This capital city sits centrally in the former Yugoslav republic of Slovenia. Bordered by Italy to the west, Austria to the north and Hungary to the east, this stunning country is often bypassed by travelers heading south to the largest country on its border, Croatia, on the way to Split, Dubrovnic, and the Dalmatian coast.

They are missing a lot.

Ljubljana, which straddles the Ljubljanica River, is a jewel. An initial glance reveals a sophisticated, urban landscape with ancient roots, but look deeper and you’ll find it fueled by a youthful population intent on transforming the city of their parents into a thriving alternative culture scene.

Not far from the train station, a group of young entrepreneurs have renovated a former prison into an art gallery and hip youth hostel known as Celica. In 1993, a group of 80 Slovene and international artists protected the building from demolition with their own bodies, transforming a space that was at one time used to confine, into an open arena where creative ideas are now exchanged.

Slovenes have long used healthy, locally grown ingredients, and instead of soda machines, these automatic milk vendors can be found all over the city.

The city’s emblem, a dragon atop a castle, can be found everywhere, even decorating manholes in the cobblestone streets.

The central market – a colorful mecca of fruits, vegetables and unique leather goods – wraps around a building designed by the Slovene architect, Joze Plecnik, where Ljubljanites can regularly be overhead saying, “Let’s meet by the river!”

One favorite meeting place is this recently constructed bridge, complete with a glass floor, whose modern design blends seamlessly with the city’s more traditional architecture.

Ljubljana residents have taken to decorating the new bridge with bicycle locks inscribed with messages, and hang them from the metal rails.

Slovenes are primarily Catholic, and on All Soul’s Day, families buy these large, colorful candles to place on their ancestors’ graves.

Everywhere you look, you’ll find a sophisticated city that mixes the best of the old world….

….with the new.

With chestnuts in season, a perfect way to end the day is with a slice of chestnut torte. Pair it with a cappuccino, take a seat at a sidewalk cafe, and savor the eclectic beauty of this uniquely European, yet little-known city that is just waiting to be discovered.
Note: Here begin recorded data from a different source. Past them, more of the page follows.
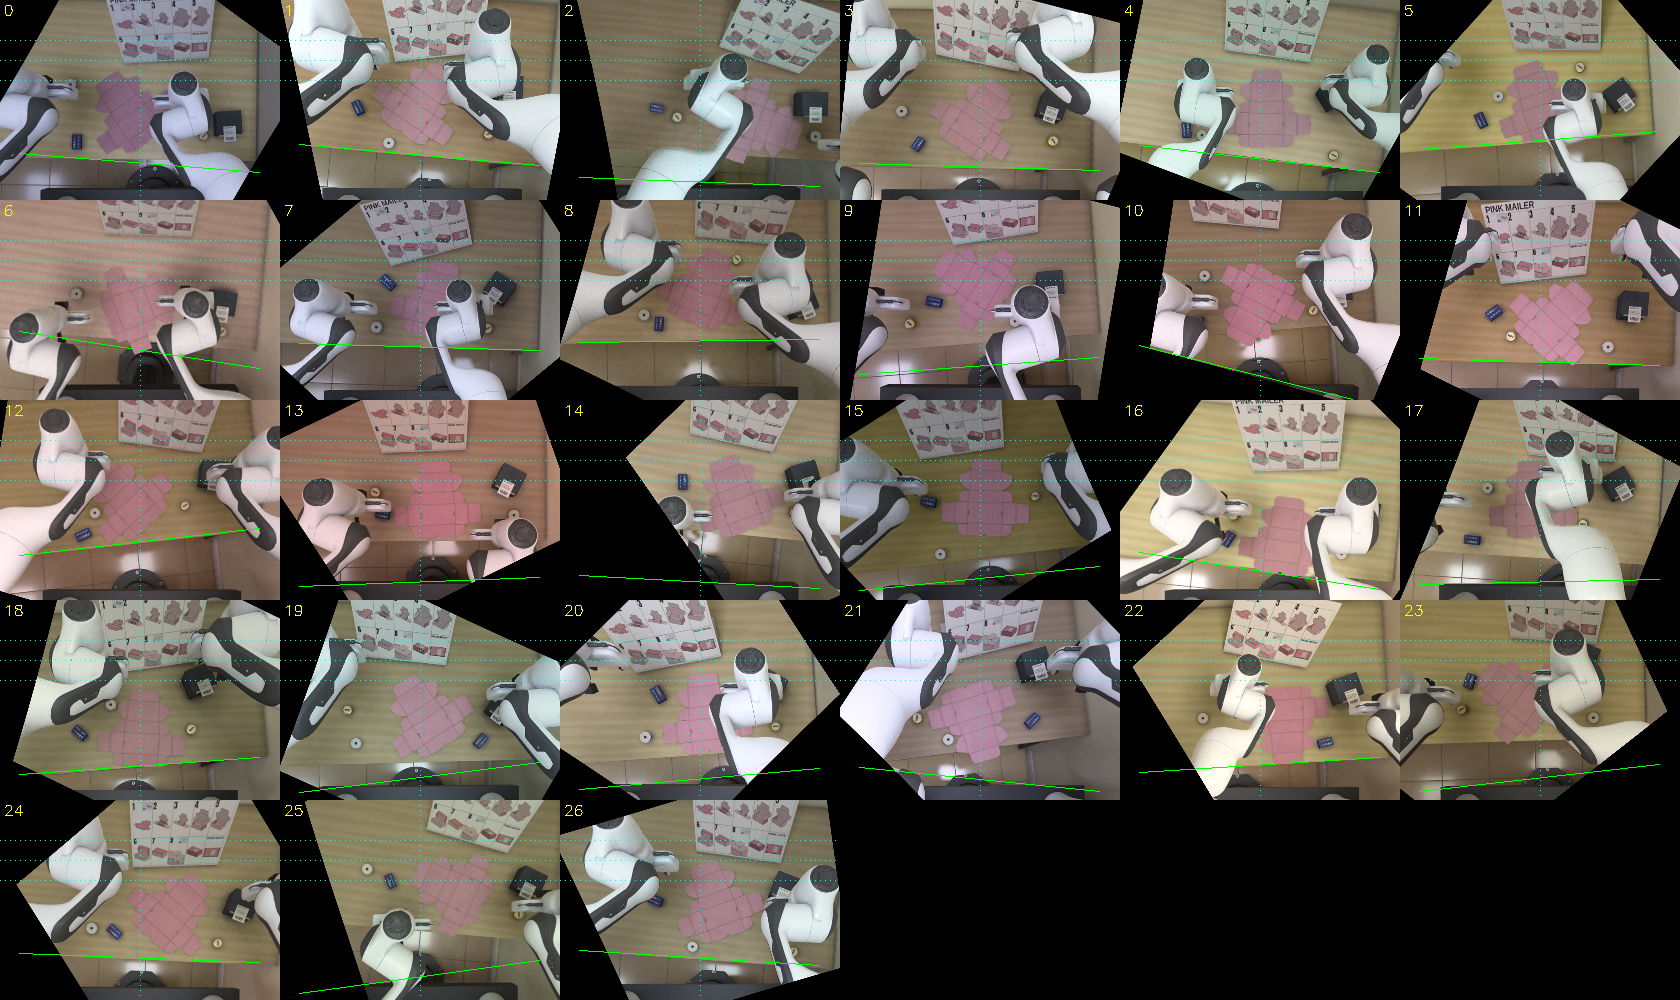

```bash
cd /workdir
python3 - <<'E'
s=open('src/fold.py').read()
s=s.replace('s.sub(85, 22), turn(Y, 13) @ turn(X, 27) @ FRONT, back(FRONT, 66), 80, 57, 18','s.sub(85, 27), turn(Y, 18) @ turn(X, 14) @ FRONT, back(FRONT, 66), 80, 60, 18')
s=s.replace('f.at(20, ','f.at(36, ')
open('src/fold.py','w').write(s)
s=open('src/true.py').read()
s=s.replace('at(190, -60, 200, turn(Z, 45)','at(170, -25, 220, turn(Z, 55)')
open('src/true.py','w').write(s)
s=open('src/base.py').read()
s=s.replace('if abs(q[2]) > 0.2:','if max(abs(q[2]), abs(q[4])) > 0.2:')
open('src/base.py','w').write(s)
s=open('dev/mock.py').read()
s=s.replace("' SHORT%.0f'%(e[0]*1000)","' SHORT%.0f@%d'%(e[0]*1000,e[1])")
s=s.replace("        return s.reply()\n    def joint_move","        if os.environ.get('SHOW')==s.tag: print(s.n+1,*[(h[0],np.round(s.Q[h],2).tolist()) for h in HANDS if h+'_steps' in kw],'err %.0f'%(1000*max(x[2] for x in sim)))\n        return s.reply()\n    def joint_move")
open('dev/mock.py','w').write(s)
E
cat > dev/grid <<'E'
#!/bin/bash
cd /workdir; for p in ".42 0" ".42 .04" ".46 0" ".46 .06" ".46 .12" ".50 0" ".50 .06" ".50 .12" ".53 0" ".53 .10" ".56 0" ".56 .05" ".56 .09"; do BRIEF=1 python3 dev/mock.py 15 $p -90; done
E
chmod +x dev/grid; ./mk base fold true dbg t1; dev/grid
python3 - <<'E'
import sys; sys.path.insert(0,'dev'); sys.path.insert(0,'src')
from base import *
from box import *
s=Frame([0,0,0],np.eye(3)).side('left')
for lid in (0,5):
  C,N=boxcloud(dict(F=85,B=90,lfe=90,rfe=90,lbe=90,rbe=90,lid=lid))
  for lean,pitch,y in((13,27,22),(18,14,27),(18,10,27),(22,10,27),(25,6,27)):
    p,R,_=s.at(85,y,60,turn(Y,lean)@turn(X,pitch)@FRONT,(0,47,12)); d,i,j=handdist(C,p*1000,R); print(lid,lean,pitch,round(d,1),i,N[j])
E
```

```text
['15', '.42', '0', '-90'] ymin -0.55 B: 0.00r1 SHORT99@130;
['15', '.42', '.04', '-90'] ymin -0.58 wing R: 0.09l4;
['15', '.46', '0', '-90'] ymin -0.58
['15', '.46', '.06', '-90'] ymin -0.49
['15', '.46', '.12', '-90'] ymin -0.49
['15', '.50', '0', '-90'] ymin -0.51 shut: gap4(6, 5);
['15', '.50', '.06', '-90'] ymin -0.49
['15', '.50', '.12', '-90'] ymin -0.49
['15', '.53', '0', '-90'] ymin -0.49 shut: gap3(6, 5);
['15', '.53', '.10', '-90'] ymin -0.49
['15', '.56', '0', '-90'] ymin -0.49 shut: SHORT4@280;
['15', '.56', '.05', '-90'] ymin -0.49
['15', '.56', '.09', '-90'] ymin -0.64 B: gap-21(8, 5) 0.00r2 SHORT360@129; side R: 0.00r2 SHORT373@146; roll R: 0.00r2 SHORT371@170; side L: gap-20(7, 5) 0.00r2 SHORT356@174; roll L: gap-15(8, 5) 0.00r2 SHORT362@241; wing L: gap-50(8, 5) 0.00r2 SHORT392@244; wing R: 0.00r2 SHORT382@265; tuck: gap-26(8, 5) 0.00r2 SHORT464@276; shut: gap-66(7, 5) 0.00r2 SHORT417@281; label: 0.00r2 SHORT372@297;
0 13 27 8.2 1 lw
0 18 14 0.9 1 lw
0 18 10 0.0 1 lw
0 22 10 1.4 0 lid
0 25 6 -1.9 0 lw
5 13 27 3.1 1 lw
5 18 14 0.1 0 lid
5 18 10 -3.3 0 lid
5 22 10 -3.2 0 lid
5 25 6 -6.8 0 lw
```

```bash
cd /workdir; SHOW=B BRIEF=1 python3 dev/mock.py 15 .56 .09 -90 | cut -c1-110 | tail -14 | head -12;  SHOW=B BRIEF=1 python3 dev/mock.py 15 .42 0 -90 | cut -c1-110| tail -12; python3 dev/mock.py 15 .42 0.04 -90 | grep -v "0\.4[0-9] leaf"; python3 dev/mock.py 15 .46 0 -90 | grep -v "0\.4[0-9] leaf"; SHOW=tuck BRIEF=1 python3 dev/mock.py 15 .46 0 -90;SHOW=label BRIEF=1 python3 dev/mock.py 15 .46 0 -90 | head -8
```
* all photographs by Amanda Summer ©

About the author

Amanda Summer is a writer and archaeologist who excavates in Greece. She has written for the New York Times, Islands, Archaeology and The Best Travel Writing. When not digging, she lives in St. Louis, Missouri, with her family and Airedale terrier. For more stories, visit her website, Travels with Persephone.

This article has 24 comments

  1. Shannon O'Donnell

    He he – I can do all three! I spent two weeks in Slovenia and I loved the summer months in the capital city. Great photos, I haven’t seen the new bridge but I love that the locals have already started to put their mark in it!

  2. Caroline in the City

    Those photos are great! I met some Slovenian girls in London and they taught me how to say a bunch of words. Not an easy language. I should have gone there when I was in Croatia. Next time, definitely.

  3. Eurotrip Tips

    More and more people speak about Slovenia as the next big discovery in Europe (the last one being Croatia). Hurry and book something there before it’s spoiled!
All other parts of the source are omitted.